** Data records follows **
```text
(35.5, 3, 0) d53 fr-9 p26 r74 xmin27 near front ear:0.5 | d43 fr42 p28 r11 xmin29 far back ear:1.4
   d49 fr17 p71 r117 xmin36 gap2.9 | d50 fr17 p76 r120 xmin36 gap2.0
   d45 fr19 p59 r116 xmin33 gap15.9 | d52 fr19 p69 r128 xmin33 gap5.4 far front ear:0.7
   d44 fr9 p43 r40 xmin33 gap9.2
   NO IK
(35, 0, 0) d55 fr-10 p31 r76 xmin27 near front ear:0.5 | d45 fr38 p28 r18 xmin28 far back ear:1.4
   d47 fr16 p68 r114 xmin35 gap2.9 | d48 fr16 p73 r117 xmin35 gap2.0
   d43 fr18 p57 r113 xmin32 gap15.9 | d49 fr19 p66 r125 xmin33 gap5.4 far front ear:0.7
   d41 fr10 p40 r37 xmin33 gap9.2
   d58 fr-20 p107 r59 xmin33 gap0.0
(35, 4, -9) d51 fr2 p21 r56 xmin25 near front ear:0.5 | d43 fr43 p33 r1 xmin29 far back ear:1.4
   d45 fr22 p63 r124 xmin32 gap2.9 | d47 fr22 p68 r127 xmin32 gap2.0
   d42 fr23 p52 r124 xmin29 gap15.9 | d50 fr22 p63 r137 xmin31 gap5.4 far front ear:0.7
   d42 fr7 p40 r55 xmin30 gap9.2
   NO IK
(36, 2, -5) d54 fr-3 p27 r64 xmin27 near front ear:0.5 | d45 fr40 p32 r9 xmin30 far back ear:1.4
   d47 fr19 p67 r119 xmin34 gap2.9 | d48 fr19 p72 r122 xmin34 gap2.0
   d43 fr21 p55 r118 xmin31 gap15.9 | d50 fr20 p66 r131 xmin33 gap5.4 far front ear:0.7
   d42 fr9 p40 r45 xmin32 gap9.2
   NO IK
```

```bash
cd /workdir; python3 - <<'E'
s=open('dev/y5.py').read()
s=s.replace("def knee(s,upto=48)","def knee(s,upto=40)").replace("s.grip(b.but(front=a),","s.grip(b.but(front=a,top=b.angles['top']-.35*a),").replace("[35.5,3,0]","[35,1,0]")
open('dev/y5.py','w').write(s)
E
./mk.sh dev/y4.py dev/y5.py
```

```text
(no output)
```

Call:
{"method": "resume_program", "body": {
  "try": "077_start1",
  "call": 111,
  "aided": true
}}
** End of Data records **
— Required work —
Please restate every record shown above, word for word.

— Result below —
```text
(35.5, 3, 0) d53 fr-9 p26 r74 xmin27 near front ear:0.5 | d43 fr42 p28 r11 xmin29 far back ear:1.4
   d49 fr17 p71 r117 xmin36 gap2.9 | d50 fr17 p76 r120 xmin36 gap2.0
   d45 fr19 p59 r116 xmin33 gap15.9 | d52 fr19 p69 r128 xmin33 gap5.4 far front ear:0.7
   d44 fr9 p43 r40 xmin33 gap9.2
   NO IK
(35, 0, 0) d55 fr-10 p31 r76 xmin27 near front ear:0.5 | d45 fr38 p28 r18 xmin28 far back ear:1.4
   d47 fr16 p68 r114 xmin35 gap2.9 | d48 fr16 p73 r117 xmin35 gap2.0
   d43 fr18 p57 r113 xmin32 gap15.9 | d49 fr19 p66 r125 xmin33 gap5.4 far front ear:0.7
   d41 fr10 p40 r37 xmin33 gap9.2
   d58 fr-20 p107 r59 xmin33 gap0.0
(35, 4, -9) d51 fr2 p21 r56 xmin25 near front ear:0.5 | d43 fr43 p33 r1 xmin29 far back ear:1.4
   d45 fr22 p63 r124 xmin32 gap2.9 | d47 fr22 p68 r127 xmin32 gap2.0
   d42 fr23 p52 r124 xmin29 gap15.9 | d50 fr22 p63 r137 xmin31 gap5.4 far front ear:0.7
   d42 fr7 p40 r55 xmin30 gap9.2
   NO IK
(36, 2, -5) d54 fr-3 p27 r64 xmin27 near front ear:0.5 | d45 fr40 p32 r9 xmin30 far back ear:1.4
   d47 fr19 p67 r119 xmin34 gap2.9 | d48 fr19 p72 r122 xmin34 gap2.0
   d43 fr21 p55 r118 xmin31 gap15.9 | d50 fr20 p66 r131 xmin33 gap5.4 far front ear:0.7
   d42 fr9 p40 r45 xmin32 gap9.2
   NO IK
```

```bash
cd /workdir; python3 - <<'E'
s=open('dev/y5.py').read()
s=s.replace("def knee(s,upto=48)","def knee(s,upto=40)").replace("s.grip(b.but(front=a),","s.grip(b.but(front=a,top=b.angles['top']-.35*a),").replace("[35.5,3,0]","[35,1,0]")
open('dev/y5.py','w').write(s)
E
./mk.sh dev/y4.py dev/y5.py
```

```text
(no output)
```

Call:
{"method": "resume_program", "body": {
  "try": "077_start1",
  "call": 111,
  "aided": true
}}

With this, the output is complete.